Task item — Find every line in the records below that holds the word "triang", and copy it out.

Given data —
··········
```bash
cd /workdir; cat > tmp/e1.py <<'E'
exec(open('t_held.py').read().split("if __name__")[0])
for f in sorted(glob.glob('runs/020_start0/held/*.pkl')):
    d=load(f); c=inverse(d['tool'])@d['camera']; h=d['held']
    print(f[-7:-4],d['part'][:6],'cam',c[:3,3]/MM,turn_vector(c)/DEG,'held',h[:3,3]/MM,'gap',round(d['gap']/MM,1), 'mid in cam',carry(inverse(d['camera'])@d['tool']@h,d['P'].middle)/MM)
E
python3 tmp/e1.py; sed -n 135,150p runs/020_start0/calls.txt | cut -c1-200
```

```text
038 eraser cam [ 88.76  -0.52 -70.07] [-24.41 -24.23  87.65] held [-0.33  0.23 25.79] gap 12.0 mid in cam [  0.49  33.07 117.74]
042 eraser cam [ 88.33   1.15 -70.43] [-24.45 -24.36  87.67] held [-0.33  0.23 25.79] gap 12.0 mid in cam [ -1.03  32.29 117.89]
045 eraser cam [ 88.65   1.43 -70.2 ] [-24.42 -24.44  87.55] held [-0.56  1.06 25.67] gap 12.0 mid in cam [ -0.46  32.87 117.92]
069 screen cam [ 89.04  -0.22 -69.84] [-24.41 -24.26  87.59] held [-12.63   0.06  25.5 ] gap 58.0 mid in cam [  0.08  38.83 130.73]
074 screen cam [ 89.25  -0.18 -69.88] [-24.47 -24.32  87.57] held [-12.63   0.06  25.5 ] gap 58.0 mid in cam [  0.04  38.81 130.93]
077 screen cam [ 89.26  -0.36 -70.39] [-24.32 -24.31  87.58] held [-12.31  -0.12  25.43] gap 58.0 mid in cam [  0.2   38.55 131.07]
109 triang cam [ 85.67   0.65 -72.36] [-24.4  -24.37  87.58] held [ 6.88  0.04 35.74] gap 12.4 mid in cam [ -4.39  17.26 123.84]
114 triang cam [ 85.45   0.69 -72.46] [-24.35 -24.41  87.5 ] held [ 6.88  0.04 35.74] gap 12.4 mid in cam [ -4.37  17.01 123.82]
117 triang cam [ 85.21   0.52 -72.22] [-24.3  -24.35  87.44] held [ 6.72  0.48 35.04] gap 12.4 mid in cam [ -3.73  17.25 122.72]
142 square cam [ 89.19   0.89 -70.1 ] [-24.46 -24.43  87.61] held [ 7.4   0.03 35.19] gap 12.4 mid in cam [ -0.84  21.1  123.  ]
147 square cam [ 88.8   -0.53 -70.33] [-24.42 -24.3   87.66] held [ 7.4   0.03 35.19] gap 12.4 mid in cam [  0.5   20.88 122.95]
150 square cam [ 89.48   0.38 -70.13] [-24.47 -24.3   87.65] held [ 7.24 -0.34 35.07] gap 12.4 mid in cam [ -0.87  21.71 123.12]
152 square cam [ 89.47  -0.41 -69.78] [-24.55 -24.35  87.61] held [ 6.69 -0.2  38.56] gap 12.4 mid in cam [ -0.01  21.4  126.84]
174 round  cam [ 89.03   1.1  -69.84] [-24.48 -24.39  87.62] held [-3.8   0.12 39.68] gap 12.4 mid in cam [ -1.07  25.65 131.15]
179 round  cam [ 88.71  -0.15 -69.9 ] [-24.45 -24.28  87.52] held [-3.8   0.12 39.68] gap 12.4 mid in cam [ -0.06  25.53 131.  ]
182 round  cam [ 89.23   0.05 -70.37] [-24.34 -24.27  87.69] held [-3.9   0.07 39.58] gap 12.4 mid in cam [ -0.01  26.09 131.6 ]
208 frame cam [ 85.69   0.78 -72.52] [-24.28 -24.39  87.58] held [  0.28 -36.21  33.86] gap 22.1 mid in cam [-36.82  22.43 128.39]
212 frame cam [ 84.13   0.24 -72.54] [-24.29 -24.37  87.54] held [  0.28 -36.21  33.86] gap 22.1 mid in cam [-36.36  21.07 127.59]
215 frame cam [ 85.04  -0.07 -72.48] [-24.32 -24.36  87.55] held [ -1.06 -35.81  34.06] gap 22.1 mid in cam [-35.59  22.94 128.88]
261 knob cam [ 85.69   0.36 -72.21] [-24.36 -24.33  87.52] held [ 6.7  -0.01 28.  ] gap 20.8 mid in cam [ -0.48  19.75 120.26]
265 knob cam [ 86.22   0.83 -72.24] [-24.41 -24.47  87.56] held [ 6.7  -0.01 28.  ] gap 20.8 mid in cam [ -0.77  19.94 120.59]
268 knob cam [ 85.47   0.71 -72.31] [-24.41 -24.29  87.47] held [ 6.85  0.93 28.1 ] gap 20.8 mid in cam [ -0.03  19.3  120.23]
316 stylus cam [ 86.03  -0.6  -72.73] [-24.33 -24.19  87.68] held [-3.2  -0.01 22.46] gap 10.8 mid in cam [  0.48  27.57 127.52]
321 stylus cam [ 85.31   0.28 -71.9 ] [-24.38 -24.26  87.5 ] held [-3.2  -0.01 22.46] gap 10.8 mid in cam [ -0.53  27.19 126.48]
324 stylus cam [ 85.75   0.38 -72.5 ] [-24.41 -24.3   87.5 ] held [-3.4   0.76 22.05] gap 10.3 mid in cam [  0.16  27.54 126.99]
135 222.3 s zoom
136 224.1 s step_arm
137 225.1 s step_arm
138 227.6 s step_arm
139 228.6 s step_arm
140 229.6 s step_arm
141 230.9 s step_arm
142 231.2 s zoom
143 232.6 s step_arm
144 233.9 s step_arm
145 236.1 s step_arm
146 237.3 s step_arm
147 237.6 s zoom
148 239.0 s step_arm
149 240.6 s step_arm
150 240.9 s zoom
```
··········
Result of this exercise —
109 triang cam [ 85.67   0.65 -72.36] [-24.4  -24.37  87.58] held [ 6.88  0.04 35.74] gap 12.4 mid in cam [ -4.39  17.26 123.84]
114 triang cam [ 85.45   0.69 -72.46] [-24.35 -24.41  87.5 ] held [ 6.88  0.04 35.74] gap 12.4 mid in cam [ -4.37  17.01 123.82]
117 triang cam [ 85.21   0.52 -72.22] [-24.3  -24.35  87.44] held [ 6.72  0.48 35.04] gap 12.4 mid in cam [ -3.73  17.25 122.72]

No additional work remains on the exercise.